What Is a Digital Twin?

Industrial digital twins, once rarely discussed among C-level executives, are firmly in the mainstream. This transformative technology is being used to test the waters with new operational approaches and collect real-time data on asset performance. The opportunities of digital twins for manufacturers are exciting.

Growing at a Compound Annual Growth Rate (CAGR) of 29%, the industrial digital twin market is forecasted to increase from US$3.5 billion in 2021 to US$33.9 billion in 2030.

Even more, the value of goods manufactured using digital twins will grow from US$1.1 trillion in 2021 to more than US$4 trillion by 2026 (see chart below).

This chart depicts the value of goods manufacturing using digital twins  between 2020 and 2026.

What Is a Digital Twin?

A digital twin is defined as a digital representation of real-world sensors, devices, machines, facilities, processes, complex systems, people, and other entities. This deployment is aimed at driving critical business outcomes, such as utilizing resources in a more efficient and sustainable manner. Digital twins provide connectivity, metadata management, data management, increasingly advanced analytics, and often integration with business applications and process systems. Digital twins can be organized and structured in different ways, such as hierarchies, topologies, etc.

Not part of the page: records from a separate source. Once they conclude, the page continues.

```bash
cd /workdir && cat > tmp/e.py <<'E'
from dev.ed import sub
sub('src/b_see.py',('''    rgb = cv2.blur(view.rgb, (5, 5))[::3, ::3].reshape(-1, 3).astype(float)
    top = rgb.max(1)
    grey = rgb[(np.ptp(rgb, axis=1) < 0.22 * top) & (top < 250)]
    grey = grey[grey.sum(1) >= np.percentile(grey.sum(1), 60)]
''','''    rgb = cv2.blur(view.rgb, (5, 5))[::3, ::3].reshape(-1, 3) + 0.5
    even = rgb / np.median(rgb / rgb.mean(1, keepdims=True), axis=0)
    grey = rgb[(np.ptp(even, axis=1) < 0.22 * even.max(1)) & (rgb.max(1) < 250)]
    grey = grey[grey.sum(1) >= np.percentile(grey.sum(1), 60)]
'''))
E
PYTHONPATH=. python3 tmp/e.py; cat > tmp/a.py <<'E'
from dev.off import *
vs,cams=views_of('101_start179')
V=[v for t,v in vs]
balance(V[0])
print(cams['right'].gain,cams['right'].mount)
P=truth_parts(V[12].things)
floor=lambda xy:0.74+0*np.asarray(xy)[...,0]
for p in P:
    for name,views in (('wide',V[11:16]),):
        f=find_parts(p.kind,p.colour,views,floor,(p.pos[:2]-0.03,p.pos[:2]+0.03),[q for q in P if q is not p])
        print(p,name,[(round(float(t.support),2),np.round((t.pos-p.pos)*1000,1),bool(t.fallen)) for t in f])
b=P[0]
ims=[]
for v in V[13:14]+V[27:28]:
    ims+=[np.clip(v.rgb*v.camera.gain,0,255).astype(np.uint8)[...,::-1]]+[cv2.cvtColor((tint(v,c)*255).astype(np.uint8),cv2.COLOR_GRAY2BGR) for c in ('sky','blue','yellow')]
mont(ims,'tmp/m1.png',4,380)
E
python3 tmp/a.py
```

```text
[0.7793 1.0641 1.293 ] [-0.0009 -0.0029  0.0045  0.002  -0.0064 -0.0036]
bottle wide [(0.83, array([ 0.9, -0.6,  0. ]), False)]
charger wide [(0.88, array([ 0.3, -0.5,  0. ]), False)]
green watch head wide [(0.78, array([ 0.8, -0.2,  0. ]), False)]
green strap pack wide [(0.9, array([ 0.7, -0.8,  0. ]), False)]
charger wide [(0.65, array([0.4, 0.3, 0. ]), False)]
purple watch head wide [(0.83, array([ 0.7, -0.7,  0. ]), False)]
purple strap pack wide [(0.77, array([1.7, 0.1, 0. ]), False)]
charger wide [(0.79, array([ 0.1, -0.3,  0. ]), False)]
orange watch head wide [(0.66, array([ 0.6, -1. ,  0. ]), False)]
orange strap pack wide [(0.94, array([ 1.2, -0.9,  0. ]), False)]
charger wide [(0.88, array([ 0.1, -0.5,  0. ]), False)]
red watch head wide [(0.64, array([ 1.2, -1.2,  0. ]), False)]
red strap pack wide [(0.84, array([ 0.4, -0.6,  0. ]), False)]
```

Learn the difference between a digital thread and a digital twin in the blog post, Digital Thread vs Digital Twin.

Latest Developments

ABI Research has identified the following trends in the industrial digital twin market:

  • Manufacturers require many capabilities to use digital twins. This necessitates Computer- Aided Design (CAD) modeling, connectivity, cloud computing, Industrial Internet of Things (IIoT) software platforms, remote monitoring, hardware for shop floor workers (tablets, Augmented Reality (AR) glasses), physics-based simulation, Machine Learning (ML), and systems integration. It’s important to understand that digital twins are not really a technology per se. Instead, digital twins can be considered a combination of various solutions that connect the physical and digital worlds—from design through simulation, manufacturing, assembly, and after-sales service and support.
  • There are multiple types of digital twins, ranging from those that encompass basic metadata about a respective entity/asset with a means to monitor it in near real-time to advanced high-fidelity analytic models that enable prediction and simulation for comparison of expected versus real behavior. ABI Research designates the levels of maturity as 1) basic twins, 2) intelligent twins, 3) simulations twins, and 4) executable twins.
  • Budget traditionally comes from the engineering and Research and Development (R&D) organizations. Vendors increasingly see budgets from Information Technology (IT), finance, and sales teams. However, such projects remain discretionary spending and therefore face headwinds unless pursued on a case-by-case basis.
  • The most noteworthy changes in the next 12 to 24 months include the development of data and model-based standards; integration of real-time data from new sources such as virtual sensors, video cameras, and front-line workers; emergence of new business models such as throughput over time; and the use of simulation alongside metrics like Overall Equipment Effectiveness (OEE).
  • The United States currently leads in both the adoption of digital twins and in products manufactured using digital twins. However, China has the potential to overtake the United States in terms of products manufactured using digital twins by 2024 under current conditions. ABI Research estimates average global adoption of digital twins is about 11.4% in 2021. By 2026, 34.9% of all new condition-based monitoring connections will feed digital twins, supporting more than 10 million frontline workers in manufacturing.
  • There are three main implementation strategies: 1) greenfield, 2) side-by-side, and 3) gradual evolution. End customers are either manufacturers/operators or product manufacturers. The most successful digital twin initiatives start small. This helps manage expectations and costs.
  • A large number of vendors solidly provide some of the core products and services for digital twins, but few offer a custom end-to-end solution. Some of the most robust digital twin solutions come from companies like Dassault Systèmes, Hitachi Vantara, PTC, and Siemens. Meanwhile, other companies become well-known through their standardization work through organizations like the Digital Twin Consortium (DTC).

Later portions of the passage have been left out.